Longitudinal research enables discussion of some of the consequences of Aboriginal organizations and identity politics for the Inuit and mixed Inuit-European peoples of Labrador. Newfoundland and Labrador Indians formed the province of Newfoundland and Labrador’s first Aboriginal organization, soon followed by a second, Inuit organization. The mixed Inuit-European “Settlers” (or Kablunângajuit) of northern Labrador initially preferred the Indian organization but were pressured to join and later would dominate the Inuit organization. Moreover, under the 2003 Inuit land claim, Kablunângajuit would legally be considered Inuit. Further south, people of similar mixed Inuit-European ancestry who long denied their Aboriginal roots would organize as Metis.
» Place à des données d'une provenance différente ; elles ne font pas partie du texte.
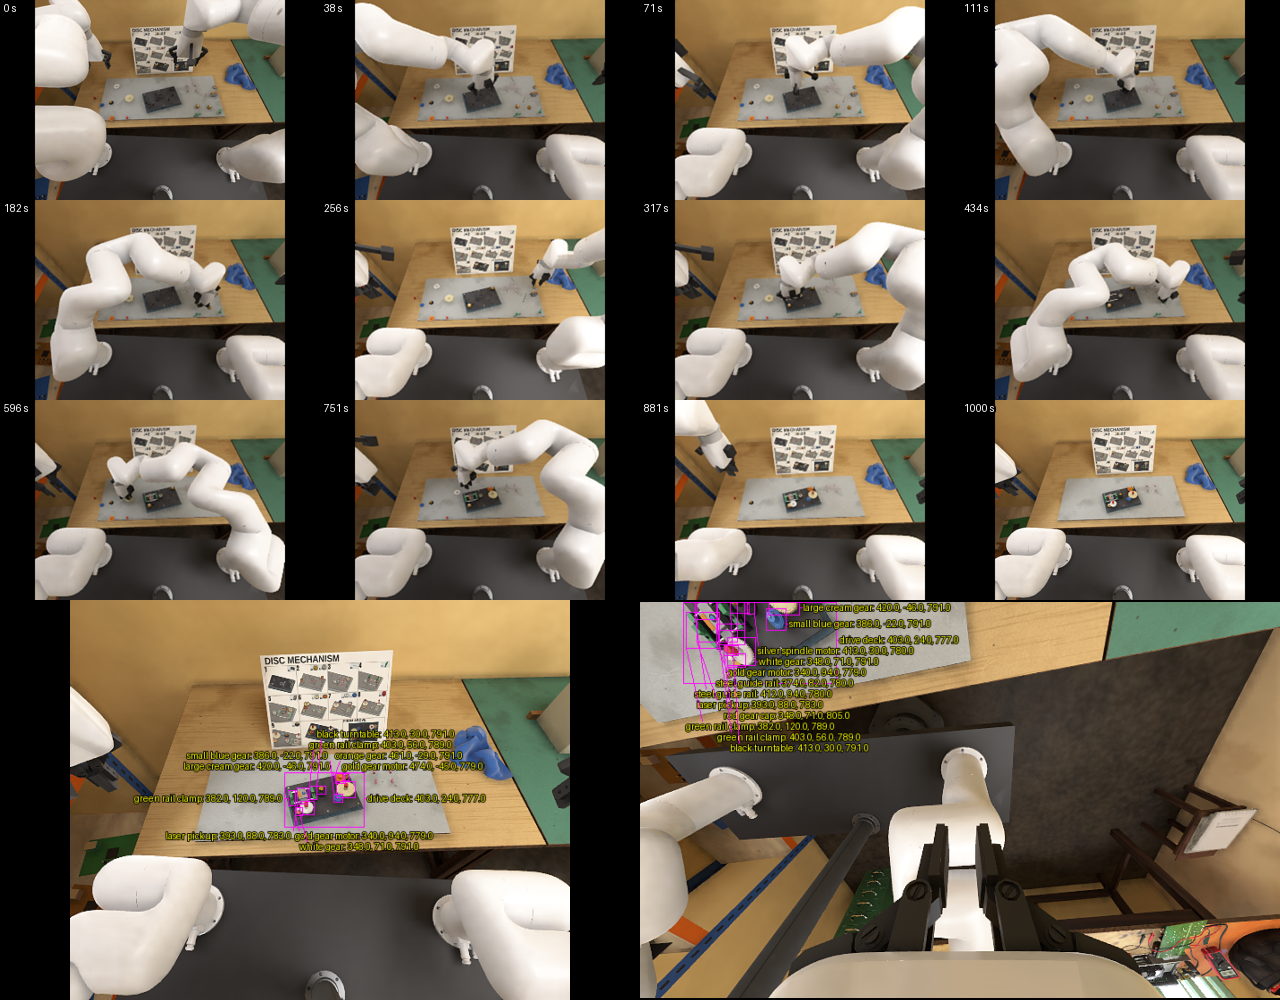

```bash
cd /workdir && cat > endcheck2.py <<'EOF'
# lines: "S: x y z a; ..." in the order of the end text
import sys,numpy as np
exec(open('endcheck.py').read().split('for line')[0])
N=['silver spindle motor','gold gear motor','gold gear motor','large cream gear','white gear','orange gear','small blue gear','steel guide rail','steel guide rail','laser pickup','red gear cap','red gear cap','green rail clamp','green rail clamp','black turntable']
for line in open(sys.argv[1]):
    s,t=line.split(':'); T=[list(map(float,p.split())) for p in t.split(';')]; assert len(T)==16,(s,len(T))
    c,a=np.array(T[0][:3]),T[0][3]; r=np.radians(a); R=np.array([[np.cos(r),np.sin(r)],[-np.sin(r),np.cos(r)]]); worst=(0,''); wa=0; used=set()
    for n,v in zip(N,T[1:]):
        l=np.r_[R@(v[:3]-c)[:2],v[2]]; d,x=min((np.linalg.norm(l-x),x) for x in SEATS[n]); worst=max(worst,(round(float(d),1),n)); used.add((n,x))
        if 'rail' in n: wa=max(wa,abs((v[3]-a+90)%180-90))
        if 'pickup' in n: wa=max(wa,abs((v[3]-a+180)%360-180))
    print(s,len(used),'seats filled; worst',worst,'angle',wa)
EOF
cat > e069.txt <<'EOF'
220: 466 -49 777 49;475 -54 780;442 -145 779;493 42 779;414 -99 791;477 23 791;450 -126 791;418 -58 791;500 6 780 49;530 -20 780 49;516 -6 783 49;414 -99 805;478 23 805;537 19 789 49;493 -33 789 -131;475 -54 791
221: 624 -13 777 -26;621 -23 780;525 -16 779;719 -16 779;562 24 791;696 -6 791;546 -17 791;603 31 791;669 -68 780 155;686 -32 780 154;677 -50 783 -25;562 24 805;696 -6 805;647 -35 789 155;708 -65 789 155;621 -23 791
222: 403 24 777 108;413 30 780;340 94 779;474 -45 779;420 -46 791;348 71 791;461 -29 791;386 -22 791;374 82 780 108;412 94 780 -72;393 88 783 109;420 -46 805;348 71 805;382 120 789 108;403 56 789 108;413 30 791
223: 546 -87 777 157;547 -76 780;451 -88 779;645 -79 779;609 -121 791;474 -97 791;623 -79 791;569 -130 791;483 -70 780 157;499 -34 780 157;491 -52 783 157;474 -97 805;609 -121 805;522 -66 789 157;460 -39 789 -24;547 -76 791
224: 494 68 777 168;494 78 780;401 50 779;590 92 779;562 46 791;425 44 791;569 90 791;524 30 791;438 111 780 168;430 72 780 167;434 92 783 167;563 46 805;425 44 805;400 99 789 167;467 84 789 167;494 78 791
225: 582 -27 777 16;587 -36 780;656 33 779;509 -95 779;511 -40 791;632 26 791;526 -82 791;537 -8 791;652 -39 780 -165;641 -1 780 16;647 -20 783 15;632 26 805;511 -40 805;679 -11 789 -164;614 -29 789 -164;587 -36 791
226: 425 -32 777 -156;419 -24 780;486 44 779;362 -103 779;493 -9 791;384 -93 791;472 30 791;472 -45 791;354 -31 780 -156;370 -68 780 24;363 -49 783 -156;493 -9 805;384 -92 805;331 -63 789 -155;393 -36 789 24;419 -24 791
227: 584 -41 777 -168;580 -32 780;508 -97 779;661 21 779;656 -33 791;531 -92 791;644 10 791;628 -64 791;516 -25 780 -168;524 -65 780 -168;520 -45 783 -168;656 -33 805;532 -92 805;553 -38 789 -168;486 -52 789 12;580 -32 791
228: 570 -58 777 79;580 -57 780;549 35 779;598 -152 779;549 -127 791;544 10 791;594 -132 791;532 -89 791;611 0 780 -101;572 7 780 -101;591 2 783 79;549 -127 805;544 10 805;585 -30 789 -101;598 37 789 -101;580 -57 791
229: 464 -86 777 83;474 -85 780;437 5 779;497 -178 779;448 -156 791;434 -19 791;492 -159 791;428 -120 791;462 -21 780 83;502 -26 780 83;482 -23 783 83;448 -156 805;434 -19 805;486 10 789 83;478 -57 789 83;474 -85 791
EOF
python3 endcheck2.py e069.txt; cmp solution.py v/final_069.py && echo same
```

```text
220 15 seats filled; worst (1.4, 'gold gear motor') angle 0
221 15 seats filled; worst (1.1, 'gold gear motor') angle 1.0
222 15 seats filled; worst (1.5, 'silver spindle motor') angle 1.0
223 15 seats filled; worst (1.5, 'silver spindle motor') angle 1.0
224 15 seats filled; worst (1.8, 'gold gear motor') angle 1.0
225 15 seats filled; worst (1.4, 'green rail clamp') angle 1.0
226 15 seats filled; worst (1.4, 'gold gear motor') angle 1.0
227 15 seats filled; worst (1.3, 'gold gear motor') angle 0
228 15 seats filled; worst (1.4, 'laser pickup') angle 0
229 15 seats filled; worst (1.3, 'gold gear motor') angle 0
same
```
Concurrent with the more than 40 years of identity politics, summarized by this paper, were major international and regional socio-economic changes that saw people move from local to distant work, creating new contexts for identity management. The paper shows how identity politics has changed relations of power and identity, has increased the numbers of people who are legally Inuit or aspire to be so, and, more generally, empowers Aboriginal people to shape their future.